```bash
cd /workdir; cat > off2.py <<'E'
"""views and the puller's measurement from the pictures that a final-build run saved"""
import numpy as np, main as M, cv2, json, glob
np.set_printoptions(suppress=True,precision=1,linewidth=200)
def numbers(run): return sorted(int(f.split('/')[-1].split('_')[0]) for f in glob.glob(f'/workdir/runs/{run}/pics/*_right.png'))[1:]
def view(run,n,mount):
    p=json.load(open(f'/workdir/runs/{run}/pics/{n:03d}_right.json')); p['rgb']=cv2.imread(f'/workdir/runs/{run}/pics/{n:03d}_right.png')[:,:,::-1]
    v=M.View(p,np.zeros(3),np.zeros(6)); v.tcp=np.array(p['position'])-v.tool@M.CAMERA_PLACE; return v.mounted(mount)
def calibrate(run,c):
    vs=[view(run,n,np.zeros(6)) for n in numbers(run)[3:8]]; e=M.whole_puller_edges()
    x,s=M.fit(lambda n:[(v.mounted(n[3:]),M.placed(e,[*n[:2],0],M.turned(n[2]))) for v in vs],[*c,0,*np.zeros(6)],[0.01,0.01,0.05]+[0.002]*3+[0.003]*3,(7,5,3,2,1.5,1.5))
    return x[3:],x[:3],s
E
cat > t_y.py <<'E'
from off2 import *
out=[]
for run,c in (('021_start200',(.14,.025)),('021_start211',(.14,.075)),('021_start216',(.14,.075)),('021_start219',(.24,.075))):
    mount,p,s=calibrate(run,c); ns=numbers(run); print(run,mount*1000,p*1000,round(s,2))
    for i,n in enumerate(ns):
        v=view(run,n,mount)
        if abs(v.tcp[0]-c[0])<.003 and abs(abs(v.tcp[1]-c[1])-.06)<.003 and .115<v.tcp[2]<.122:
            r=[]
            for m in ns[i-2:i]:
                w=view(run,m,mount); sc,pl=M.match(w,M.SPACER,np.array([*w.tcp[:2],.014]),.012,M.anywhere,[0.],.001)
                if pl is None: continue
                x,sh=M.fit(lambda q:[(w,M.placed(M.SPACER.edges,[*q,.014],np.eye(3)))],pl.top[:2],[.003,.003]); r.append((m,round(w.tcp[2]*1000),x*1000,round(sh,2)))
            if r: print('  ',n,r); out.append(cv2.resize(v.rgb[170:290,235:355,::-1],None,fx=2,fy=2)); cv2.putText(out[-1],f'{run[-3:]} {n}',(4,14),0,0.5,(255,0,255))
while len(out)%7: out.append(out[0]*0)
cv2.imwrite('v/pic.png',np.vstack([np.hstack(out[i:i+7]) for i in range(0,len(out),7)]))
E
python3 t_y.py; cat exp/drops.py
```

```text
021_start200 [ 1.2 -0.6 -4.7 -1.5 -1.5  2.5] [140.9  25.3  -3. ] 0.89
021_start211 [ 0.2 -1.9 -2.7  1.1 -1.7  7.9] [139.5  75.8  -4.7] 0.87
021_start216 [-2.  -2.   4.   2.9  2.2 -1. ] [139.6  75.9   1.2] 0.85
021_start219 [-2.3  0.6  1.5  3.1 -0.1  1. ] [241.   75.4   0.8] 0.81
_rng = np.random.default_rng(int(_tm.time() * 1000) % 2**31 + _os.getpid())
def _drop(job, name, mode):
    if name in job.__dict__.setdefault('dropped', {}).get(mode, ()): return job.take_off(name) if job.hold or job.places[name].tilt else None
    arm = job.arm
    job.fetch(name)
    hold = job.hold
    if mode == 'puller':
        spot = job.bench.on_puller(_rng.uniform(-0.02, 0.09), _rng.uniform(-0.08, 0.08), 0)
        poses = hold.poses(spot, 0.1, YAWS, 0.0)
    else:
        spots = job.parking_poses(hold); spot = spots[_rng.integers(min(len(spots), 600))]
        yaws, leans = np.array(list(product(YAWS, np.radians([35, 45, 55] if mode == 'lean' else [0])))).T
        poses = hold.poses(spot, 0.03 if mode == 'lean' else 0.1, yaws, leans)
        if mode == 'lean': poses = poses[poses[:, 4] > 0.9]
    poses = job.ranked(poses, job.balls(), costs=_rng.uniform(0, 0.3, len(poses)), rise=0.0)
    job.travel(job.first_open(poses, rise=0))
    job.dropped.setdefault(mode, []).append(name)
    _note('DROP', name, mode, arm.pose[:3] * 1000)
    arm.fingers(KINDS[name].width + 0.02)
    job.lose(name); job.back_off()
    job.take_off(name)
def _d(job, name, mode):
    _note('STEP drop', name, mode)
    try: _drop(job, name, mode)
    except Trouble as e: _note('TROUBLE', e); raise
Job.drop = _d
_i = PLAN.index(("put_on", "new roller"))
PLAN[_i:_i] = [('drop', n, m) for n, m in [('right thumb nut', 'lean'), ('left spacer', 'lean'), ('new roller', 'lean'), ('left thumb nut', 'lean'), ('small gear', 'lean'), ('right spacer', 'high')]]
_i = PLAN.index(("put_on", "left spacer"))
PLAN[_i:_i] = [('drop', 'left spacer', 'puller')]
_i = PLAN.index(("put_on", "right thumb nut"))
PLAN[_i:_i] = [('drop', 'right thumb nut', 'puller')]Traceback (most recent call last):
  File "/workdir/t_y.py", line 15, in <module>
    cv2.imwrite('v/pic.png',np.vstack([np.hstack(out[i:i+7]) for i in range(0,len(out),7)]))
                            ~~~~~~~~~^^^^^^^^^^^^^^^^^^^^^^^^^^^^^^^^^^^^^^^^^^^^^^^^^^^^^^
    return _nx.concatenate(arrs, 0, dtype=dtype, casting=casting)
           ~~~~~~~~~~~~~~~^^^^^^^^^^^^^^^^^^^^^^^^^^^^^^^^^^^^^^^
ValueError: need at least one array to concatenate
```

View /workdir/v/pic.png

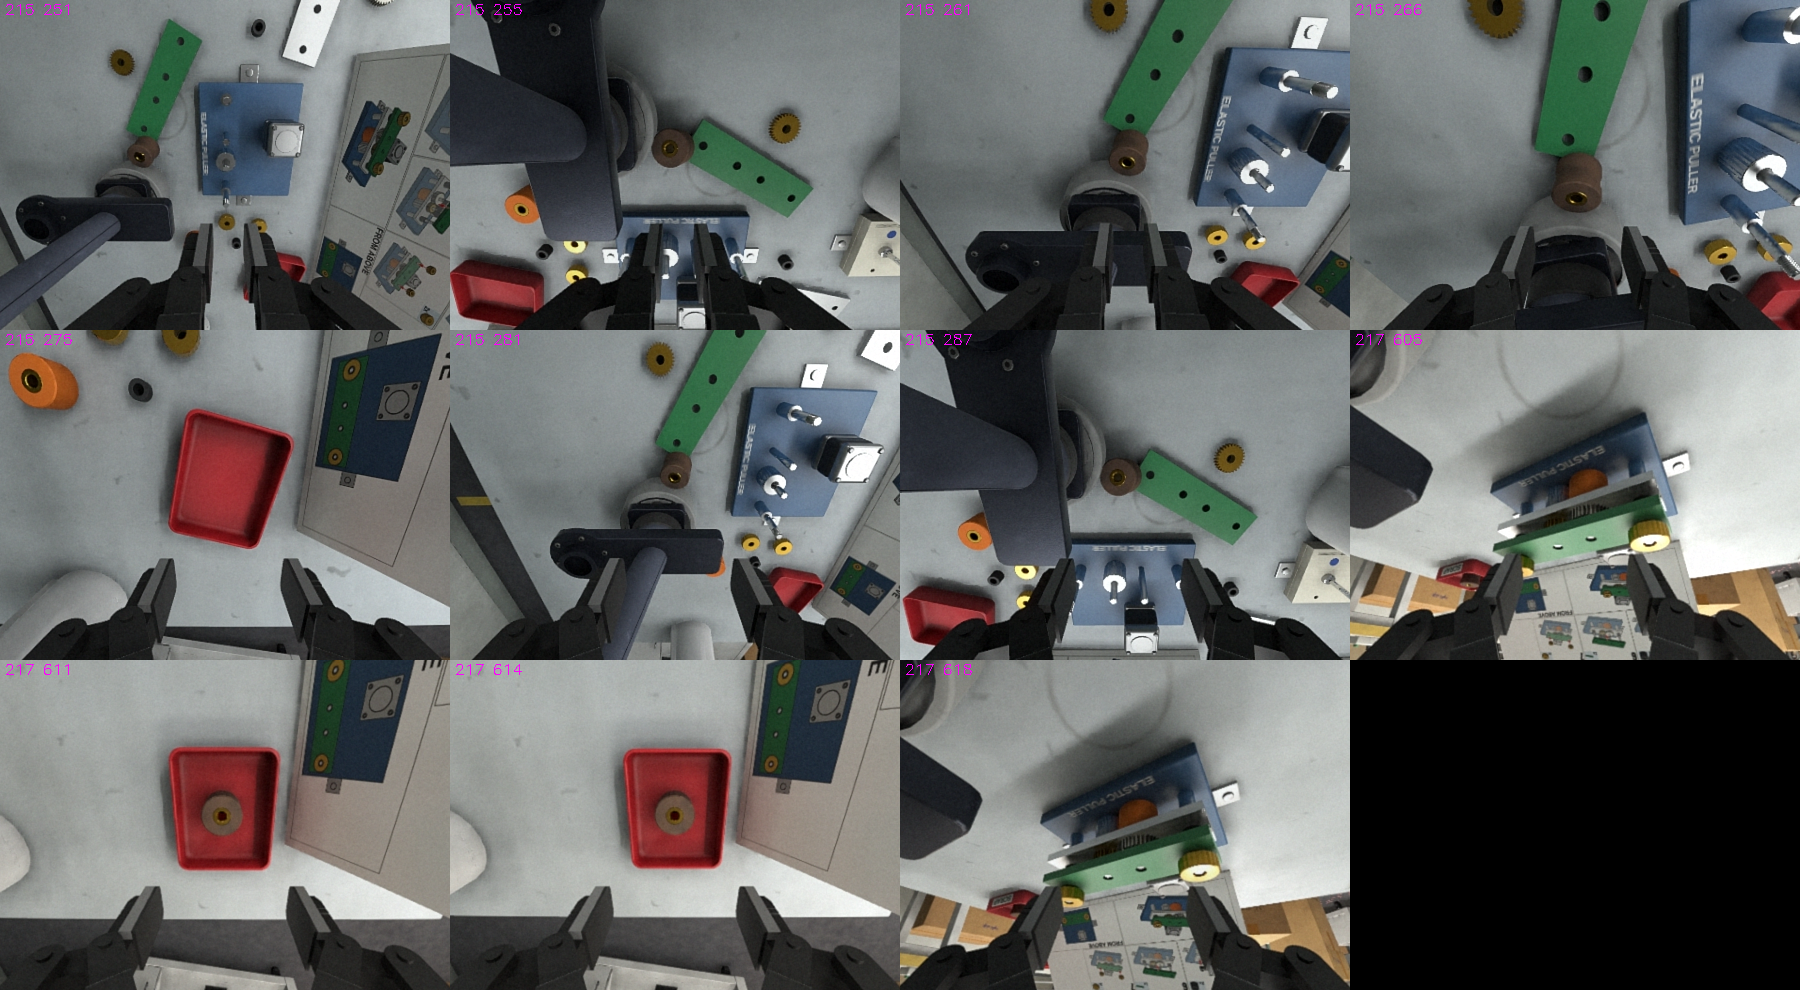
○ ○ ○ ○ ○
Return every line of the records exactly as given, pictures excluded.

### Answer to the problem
```bash
cd /workdir; cat > off2.py <<'E'
"""views and the puller's measurement from the pictures that a final-build run saved"""
import numpy as np, main as M, cv2, json, glob
np.set_printoptions(suppress=True,precision=1,linewidth=200)
def numbers(run): return sorted(int(f.split('/')[-1].split('_')[0]) for f in glob.glob(f'/workdir/runs/{run}/pics/*_right.png'))[1:]
def view(run,n,mount):
    p=json.load(open(f'/workdir/runs/{run}/pics/{n:03d}_right.json')); p['rgb']=cv2.imread(f'/workdir/runs/{run}/pics/{n:03d}_right.png')[:,:,::-1]
    v=M.View(p,np.zeros(3),np.zeros(6)); v.tcp=np.array(p['position'])-v.tool@M.CAMERA_PLACE; return v.mounted(mount)
def calibrate(run,c):
    vs=[view(run,n,np.zeros(6)) for n in numbers(run)[3:8]]; e=M.whole_puller_edges()
    x,s=M.fit(lambda n:[(v.mounted(n[3:]),M.placed(e,[*n[:2],0],M.turned(n[2]))) for v in vs],[*c,0,*np.zeros(6)],[0.01,0.01,0.05]+[0.002]*3+[0.003]*3,(7,5,3,2,1.5,1.5))
    return x[3:],x[:3],s
E
cat > t_y.py <<'E'
from off2 import *
out=[]
for run,c in (('021_start200',(.14,.025)),('021_start211',(.14,.075)),('021_start216',(.14,.075)),('021_start219',(.24,.075))):
    mount,p,s=calibrate(run,c); ns=numbers(run); print(run,mount*1000,p*1000,round(s,2))
    for i,n in enumerate(ns):
        v=view(run,n,mount)
        if abs(v.tcp[0]-c[0])<.003 and abs(abs(v.tcp[1]-c[1])-.06)<.003 and .115<v.tcp[2]<.122:
            r=[]
            for m in ns[i-2:i]:
                w=view(run,m,mount); sc,pl=M.match(w,M.SPACER,np.array([*w.tcp[:2],.014]),.012,M.anywhere,[0.],.001)
                if pl is None: continue
                x,sh=M.fit(lambda q:[(w,M.placed(M.SPACER.edges,[*q,.014],np.eye(3)))],pl.top[:2],[.003,.003]); r.append((m,round(w.tcp[2]*1000),x*1000,round(sh,2)))
            if r: print('  ',n,r); out.append(cv2.resize(v.rgb[170:290,235:355,::-1],None,fx=2,fy=2)); cv2.putText(out[-1],f'{run[-3:]} {n}',(4,14),0,0.5,(255,0,255))
while len(out)%7: out.append(out[0]*0)
cv2.imwrite('v/pic.png',np.vstack([np.hstack(out[i:i+7]) for i in range(0,len(out),7)]))
E
python3 t_y.py; cat exp/drops.py
```

```text
021_start200 [ 1.2 -0.6 -4.7 -1.5 -1.5  2.5] [140.9  25.3  -3. ] 0.89
021_start211 [ 0.2 -1.9 -2.7  1.1 -1.7  7.9] [139.5  75.8  -4.7] 0.87
021_start216 [-2.  -2.   4.   2.9  2.2 -1. ] [139.6  75.9   1.2] 0.85
021_start219 [-2.3  0.6  1.5  3.1 -0.1  1. ] [241.   75.4   0.8] 0.81
_rng = np.random.default_rng(int(_tm.time() * 1000) % 2**31 + _os.getpid())
def _drop(job, name, mode):
    if name in job.__dict__.setdefault('dropped', {}).get(mode, ()): return job.take_off(name) if job.hold or job.places[name].tilt else None
    arm = job.arm
    job.fetch(name)
    hold = job.hold
    if mode == 'puller':
        spot = job.bench.on_puller(_rng.uniform(-0.02, 0.09), _rng.uniform(-0.08, 0.08), 0)
        poses = hold.poses(spot, 0.1, YAWS, 0.0)
    else:
        spots = job.parking_poses(hold); spot = spots[_rng.integers(min(len(spots), 600))]
        yaws, leans = np.array(list(product(YAWS, np.radians([35, 45, 55] if mode == 'lean' else [0])))).T
        poses = hold.poses(spot, 0.03 if mode == 'lean' else 0.1, yaws, leans)
        if mode == 'lean': poses = poses[poses[:, 4] > 0.9]
    poses = job.ranked(poses, job.balls(), costs=_rng.uniform(0, 0.3, len(poses)), rise=0.0)
    job.travel(job.first_open(poses, rise=0))
    job.dropped.setdefault(mode, []).append(name)
    _note('DROP', name, mode, arm.pose[:3] * 1000)
    arm.fingers(KINDS[name].width + 0.02)
    job.lose(name); job.back_off()
    job.take_off(name)
def _d(job, name, mode):
    _note('STEP drop', name, mode)
    try: _drop(job, name, mode)
    except Trouble as e: _note('TROUBLE', e); raise
Job.drop = _d
_i = PLAN.index(("put_on", "new roller"))
PLAN[_i:_i] = [('drop', n, m) for n, m in [('right thumb nut', 'lean'), ('left spacer', 'lean'), ('new roller', 'lean'), ('left thumb nut', 'lean'), ('small gear', 'lean'), ('right spacer', 'high')]]
_i = PLAN.index(("put_on", "left spacer"))
PLAN[_i:_i] = [('drop', 'left spacer', 'puller')]
_i = PLAN.index(("put_on", "right thumb nut"))
PLAN[_i:_i] = [('drop', 'right thumb nut', 'puller')]Traceback (most recent call last):
  File "/workdir/t_y.py", line 15, in <module>
    cv2.imwrite('v/pic.png',np.vstack([np.hstack(out[i:i+7]) for i in range(0,len(out),7)]))
                            ~~~~~~~~~^^^^^^^^^^^^^^^^^^^^^^^^^^^^^^^^^^^^^^^^^^^^^^^^^^^^^^
    return _nx.concatenate(arrs, 0, dtype=dtype, casting=casting)
           ~~~~~~~~~~~~~~~^^^^^^^^^^^^^^^^^^^^^^^^^^^^^^^^^^^^^^^
ValueError: need at least one array to concatenate
```

View /workdir/v/pic.png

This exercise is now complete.